Project description:Hepatoblastoma (HB) is one of the most common hepatic malignancies in the pediatric population. HB are composed of a variety of tumors, which derived from different origins and had varying clinical outcomes. However, the unclear underlying mechanisms of HB limited exploring novel biomarkers and effective therapeutic targets. We searched microarray datasets on Gene Expression Omnibus (GEO) database and selected GSE75271 and GSE75283 datasets for comprehensive analysis.
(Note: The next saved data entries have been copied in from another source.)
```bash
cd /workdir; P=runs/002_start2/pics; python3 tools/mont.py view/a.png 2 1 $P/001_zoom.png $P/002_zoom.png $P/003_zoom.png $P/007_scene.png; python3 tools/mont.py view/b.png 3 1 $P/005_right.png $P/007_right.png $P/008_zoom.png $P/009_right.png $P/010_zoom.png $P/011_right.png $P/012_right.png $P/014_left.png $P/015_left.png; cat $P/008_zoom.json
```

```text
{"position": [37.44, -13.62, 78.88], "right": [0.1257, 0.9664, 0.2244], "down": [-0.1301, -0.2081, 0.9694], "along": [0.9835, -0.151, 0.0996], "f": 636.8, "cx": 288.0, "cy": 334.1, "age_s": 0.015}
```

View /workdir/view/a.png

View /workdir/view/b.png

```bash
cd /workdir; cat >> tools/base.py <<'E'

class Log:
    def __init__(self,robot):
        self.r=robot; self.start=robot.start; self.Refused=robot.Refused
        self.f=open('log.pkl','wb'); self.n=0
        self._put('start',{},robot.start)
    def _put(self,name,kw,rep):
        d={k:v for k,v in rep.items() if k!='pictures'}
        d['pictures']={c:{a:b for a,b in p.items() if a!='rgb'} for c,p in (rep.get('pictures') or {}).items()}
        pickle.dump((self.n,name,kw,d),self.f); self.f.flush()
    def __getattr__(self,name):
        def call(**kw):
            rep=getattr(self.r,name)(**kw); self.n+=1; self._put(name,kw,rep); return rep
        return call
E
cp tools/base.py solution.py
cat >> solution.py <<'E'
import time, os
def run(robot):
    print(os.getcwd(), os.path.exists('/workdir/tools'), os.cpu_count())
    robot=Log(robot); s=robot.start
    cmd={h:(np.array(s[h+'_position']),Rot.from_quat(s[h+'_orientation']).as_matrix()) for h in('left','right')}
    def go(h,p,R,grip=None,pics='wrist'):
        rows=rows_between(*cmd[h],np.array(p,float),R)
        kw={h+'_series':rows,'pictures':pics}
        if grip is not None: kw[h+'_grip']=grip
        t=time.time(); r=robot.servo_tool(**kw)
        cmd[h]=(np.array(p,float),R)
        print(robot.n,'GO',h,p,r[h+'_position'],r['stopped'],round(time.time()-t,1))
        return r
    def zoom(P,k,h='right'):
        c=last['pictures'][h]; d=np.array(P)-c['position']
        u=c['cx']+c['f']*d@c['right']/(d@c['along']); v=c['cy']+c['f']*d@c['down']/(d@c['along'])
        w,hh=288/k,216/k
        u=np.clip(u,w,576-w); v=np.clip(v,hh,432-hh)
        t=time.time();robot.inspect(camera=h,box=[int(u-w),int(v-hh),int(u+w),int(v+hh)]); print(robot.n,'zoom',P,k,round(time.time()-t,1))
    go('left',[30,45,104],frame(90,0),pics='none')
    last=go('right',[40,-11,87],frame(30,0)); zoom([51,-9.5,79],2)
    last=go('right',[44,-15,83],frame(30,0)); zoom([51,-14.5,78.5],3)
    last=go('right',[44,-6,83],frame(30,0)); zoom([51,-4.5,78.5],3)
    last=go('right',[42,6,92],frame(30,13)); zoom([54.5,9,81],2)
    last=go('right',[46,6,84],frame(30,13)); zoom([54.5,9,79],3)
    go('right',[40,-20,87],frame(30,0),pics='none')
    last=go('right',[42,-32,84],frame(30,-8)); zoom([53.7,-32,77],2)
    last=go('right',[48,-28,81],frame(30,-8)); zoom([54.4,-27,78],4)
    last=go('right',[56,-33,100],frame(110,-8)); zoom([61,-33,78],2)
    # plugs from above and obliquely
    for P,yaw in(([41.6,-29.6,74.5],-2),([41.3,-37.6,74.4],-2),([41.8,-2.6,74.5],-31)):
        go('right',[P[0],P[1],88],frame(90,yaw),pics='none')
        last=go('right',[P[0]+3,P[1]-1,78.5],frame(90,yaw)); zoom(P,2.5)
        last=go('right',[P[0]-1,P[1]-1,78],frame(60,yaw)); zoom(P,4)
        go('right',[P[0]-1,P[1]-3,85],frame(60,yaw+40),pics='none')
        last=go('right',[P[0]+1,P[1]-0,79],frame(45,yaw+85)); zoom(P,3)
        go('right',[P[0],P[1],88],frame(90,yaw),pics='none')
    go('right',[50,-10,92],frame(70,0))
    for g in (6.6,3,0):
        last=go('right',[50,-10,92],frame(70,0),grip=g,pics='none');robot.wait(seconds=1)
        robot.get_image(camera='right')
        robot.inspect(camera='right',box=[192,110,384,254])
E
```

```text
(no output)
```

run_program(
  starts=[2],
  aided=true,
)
Weighted gene correlation network analysis (WGCNA) was employed to identify genes which were associated with tumor malignant phenotypes, including HB subtypes, Cairo classification and tumor stage. Coexpression analysis of identified genes was also performed and lncRNA-miRNA-mRNA network was finally conducted. Our results showed that a total of 22 lncRNAs, 13 miRNAs and 66 mRNAs were identified to be associated with tumor malignant phenotypes. Mechanistically, these molecules might promote the malignant phenotypes via regulating metabolic pathways. Among of them, 6 miRNAs (hsa-miR-106b, hsa-miR-130b, hsa-miR-19a, hsa-miR-19b, hsa-miR-20a and hsa-miR-301a), 8 lncRNAs (NR_102317, XR_245338, XR_428373, XR_924945, XR_929728, XR_931611, XR_935074 and XR_946696), and 6 mRNAs (EGFR, GAREM, INSIG1, KRT81, SAR1B and SDC1) were selected to conduct a lncRNA-miRNA-mRNA network. Taken together, our findings provide evidence for exploring molecular mechanisms of HB. Those identified malignant phenotype-associated molecules might be potential biomarkers and anti-cancer therapeutic targets in future.